Add a little spice to your #SeptemberWhole30 with our zesty Lemon Garlic, red curry, and juicy shrimp! This one pot stew is the perfect weeknight meal to change things up!
Makes 4 servings
What you need
4 tablespoons Tessemae’s Lemon Garlic
1 pound large peeled and deveined shrimp
1 red bell pepper, thinly sliced
1 tablespoon red chili paste
1 knob ginger, peeled
1 can coconut milk
1 teaspoon fish sauce
1 cup spinach
2 plum tomato, quartered
coarse salt and white pepper to taste
Serve over cauliflower rice with fresh cilantro
What you do
- Heat 2 tablespoons Lemon Garlic in a large skillet. Add shrimp and sauté́ until browned, about 1-2 minutes per side. Transfer to a plate.

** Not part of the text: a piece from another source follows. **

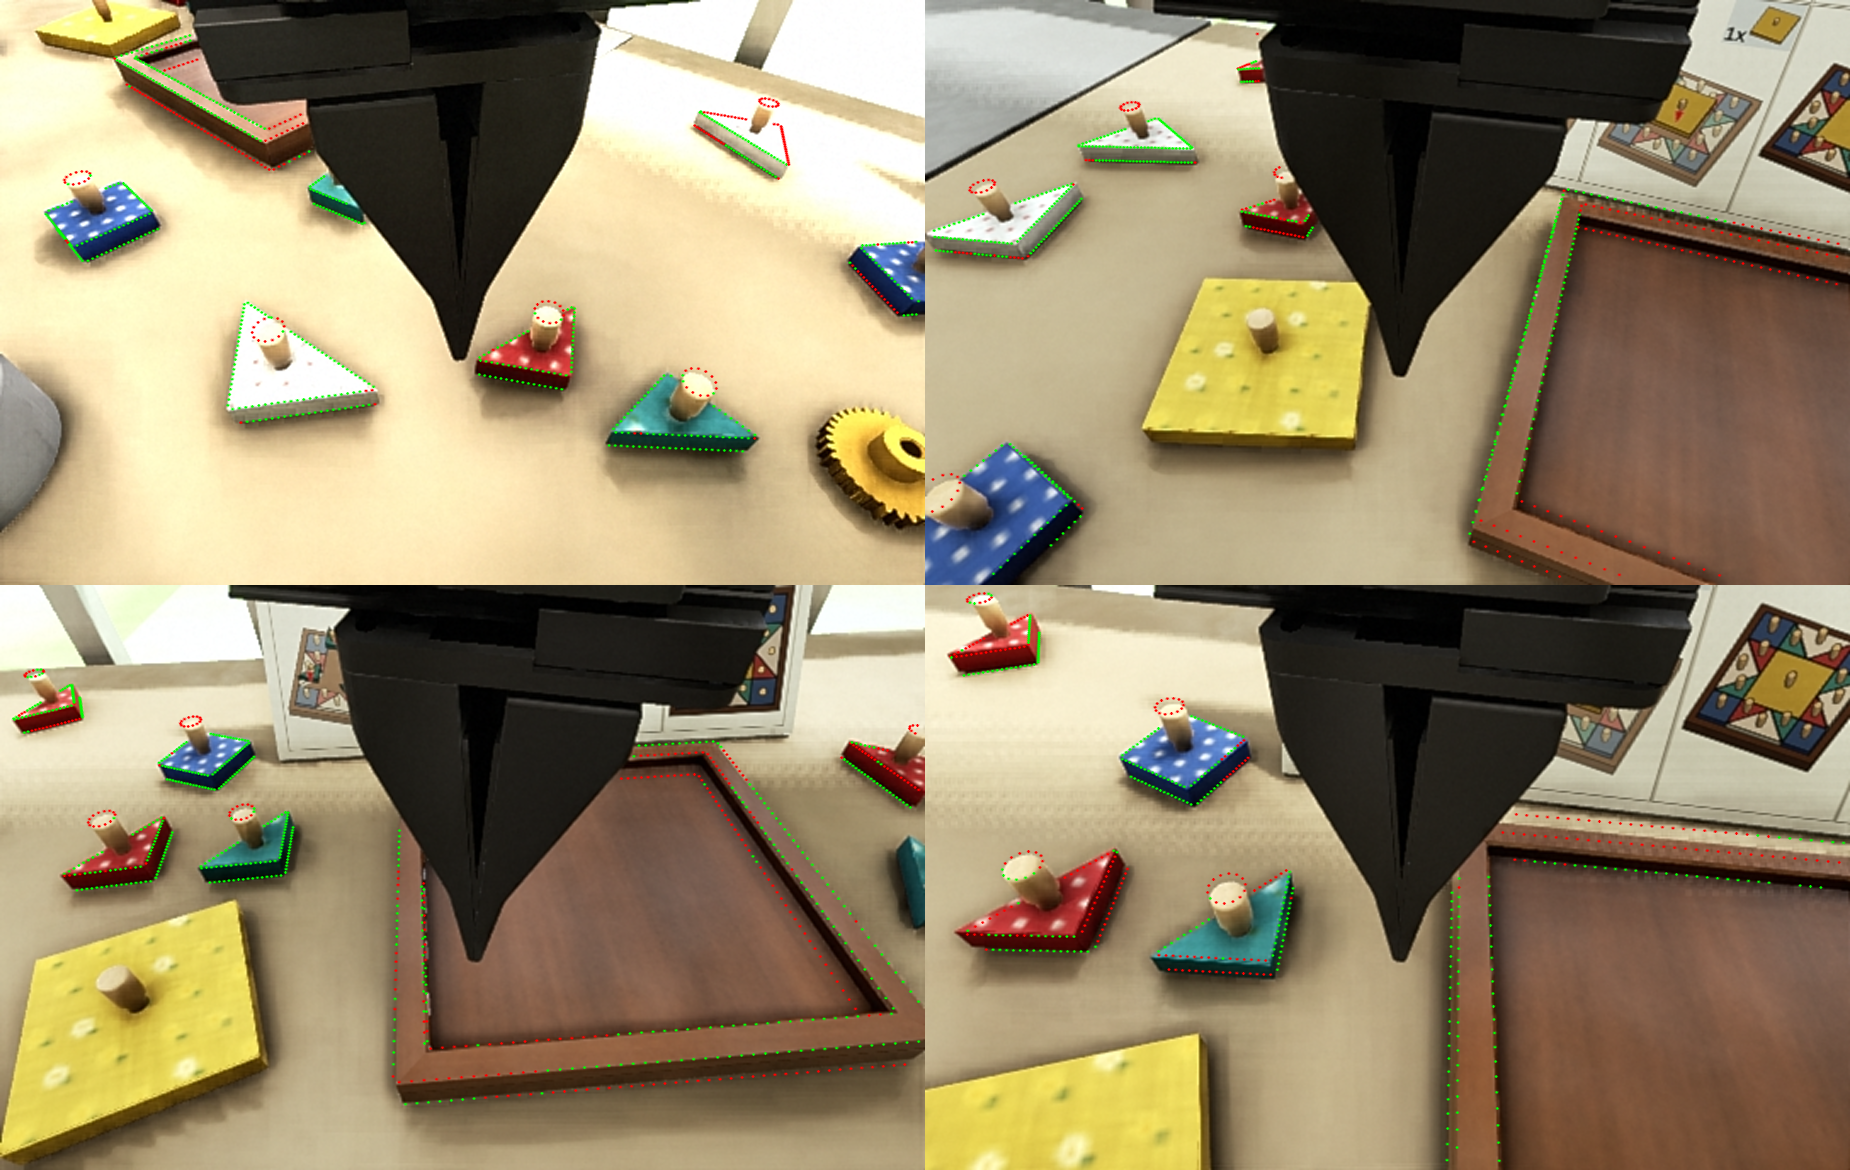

- Add bell pepper, ginger and red chili paste to the skillet. Mix until fragrant, about 1 minute
- Stir in the Lemon Garlic, fish sauce, coconut milk, spinach and tomatoes. Cover and simmer until the flavors meld and the veggies are tender, about 15 minutes. Season with salt and white pepper.
- Return the shrimp to the pan and cook about a minute to warm. Pour in bowls, top with cilantro and serve with cauliflower rice.